Katie leapt for her throat and Aubrey fired into her, unable to aim well or even hold the gun properly with her large, awkwardly powerful hands. They fell together and Aubrey grappled with her, feeling Katie changing from wolf to half. She lunged to her feet, dropping the empty gun and grabbing a handful of loose flesh at the nape of the wolf’s neck as its jaws sought her throat and it flowed into its new form. Aubrey lifted it, flinging it with all her might into the nearest tree. She heard a loud crack as Katie collided with the trunk and hoped something had broken.

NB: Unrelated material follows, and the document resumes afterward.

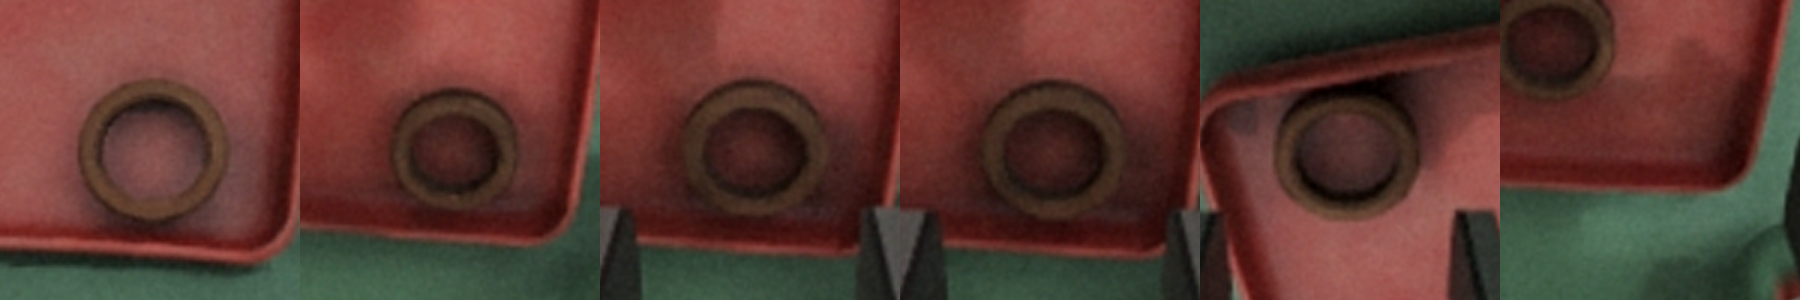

She stepped forward to finish her off, but heard a low growl and spun around. Another half charged up the path, coming toward her quickly on all fours. Aubrey knew she could never hope to handle two of them, and her heart sank as she saw a wolf coming up behind it. The cavalry had arrived, and Aubrey didn’t like her odds at all. She braced herself, planting her feet wide. Her only consolation was that if she could hold out long enough, the others might have a chance of getting Joe.

Just before the half reached her, a white streak came shooting out of the woods to the left. Drake hit the creature broadside, sending it sprawling. The wolf behind it leapt into the air, landing on its back and sinking its jaws into the things neck. Rose, Aubrey realized. She lunged forward to help her rescuers, but felt her legs go out from under her and a searing pain lance through her side.

Aubrey rolled, feeling her half form slip away as the woman in her won out. She rolled away, naked and fragile, and came up in a crouch. Katie was looming over her, halved again and making a terrible, barking noise. She was laughing, Aubrey realized. Katie was laughing at her. Well hell, Katie might be good at wrestling with drunken hillbillies, but Aubrey had learned to spar against Marines and Seals. She slid into wolf form, not trusting herself to manage half and unwilling to be caught as a woman. She darted between Katie’s legs and latched on to one, sinking her jaws in deep, feeling the tendon snap.

You don’t have to kill her, Aubrey reminded herself, holding tight, just make her change. She gritted her teeth as Katie pummeled her, trying to get her off. She felt claws rake her back and then a sudden, crushing pain as Katie’s hands closed around her neck. Her claws dug into the flesh and the force kept Aubrey from breathing. She bit harder, felt the bone grate against her teeth, and shook her head.